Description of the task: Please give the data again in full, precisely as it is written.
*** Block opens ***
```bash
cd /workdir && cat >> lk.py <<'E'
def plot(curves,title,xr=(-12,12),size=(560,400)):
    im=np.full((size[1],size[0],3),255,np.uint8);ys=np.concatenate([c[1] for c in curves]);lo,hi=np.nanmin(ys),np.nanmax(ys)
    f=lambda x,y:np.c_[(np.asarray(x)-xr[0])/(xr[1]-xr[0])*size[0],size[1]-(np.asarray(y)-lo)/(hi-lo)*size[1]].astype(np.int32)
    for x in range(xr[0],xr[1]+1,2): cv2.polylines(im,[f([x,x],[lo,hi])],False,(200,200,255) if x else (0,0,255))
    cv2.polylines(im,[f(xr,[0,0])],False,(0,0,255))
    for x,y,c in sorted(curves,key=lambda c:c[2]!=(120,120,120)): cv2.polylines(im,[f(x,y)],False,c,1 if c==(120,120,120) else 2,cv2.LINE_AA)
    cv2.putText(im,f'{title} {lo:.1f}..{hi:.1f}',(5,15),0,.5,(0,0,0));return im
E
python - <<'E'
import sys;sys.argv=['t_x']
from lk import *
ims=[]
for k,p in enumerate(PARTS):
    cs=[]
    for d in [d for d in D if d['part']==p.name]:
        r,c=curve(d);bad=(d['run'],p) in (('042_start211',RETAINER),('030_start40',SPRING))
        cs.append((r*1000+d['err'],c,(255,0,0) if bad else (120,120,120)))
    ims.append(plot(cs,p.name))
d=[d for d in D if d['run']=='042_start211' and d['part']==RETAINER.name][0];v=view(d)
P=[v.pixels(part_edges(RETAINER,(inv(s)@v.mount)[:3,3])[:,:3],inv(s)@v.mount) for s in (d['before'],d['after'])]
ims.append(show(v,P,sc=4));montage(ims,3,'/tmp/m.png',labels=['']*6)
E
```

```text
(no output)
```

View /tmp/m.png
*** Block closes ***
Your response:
```bash
cd /workdir && cat >> lk.py <<'E'
def plot(curves,title,xr=(-12,12),size=(560,400)):
    im=np.full((size[1],size[0],3),255,np.uint8);ys=np.concatenate([c[1] for c in curves]);lo,hi=np.nanmin(ys),np.nanmax(ys)
    f=lambda x,y:np.c_[(np.asarray(x)-xr[0])/(xr[1]-xr[0])*size[0],size[1]-(np.asarray(y)-lo)/(hi-lo)*size[1]].astype(np.int32)
    for x in range(xr[0],xr[1]+1,2): cv2.polylines(im,[f([x,x],[lo,hi])],False,(200,200,255) if x else (0,0,255))
    cv2.polylines(im,[f(xr,[0,0])],False,(0,0,255))
    for x,y,c in sorted(curves,key=lambda c:c[2]!=(120,120,120)): cv2.polylines(im,[f(x,y)],False,c,1 if c==(120,120,120) else 2,cv2.LINE_AA)
    cv2.putText(im,f'{title} {lo:.1f}..{hi:.1f}',(5,15),0,.5,(0,0,0));return im
E
python - <<'E'
import sys;sys.argv=['t_x']
from lk import *
ims=[]
for k,p in enumerate(PARTS):
    cs=[]
    for d in [d for d in D if d['part']==p.name]:
        r,c=curve(d);bad=(d['run'],p) in (('042_start211',RETAINER),('030_start40',SPRING))
        cs.append((r*1000+d['err'],c,(255,0,0) if bad else (120,120,120)))
    ims.append(plot(cs,p.name))
d=[d for d in D if d['run']=='042_start211' and d['part']==RETAINER.name][0];v=view(d)
P=[v.pixels(part_edges(RETAINER,(inv(s)@v.mount)[:3,3])[:,:3],inv(s)@v.mount) for s in (d['before'],d['after'])]
ims.append(show(v,P,sc=4));montage(ims,3,'/tmp/m.png',labels=['']*6)
E
```

```text
(no output)
```

View /tmp/m.png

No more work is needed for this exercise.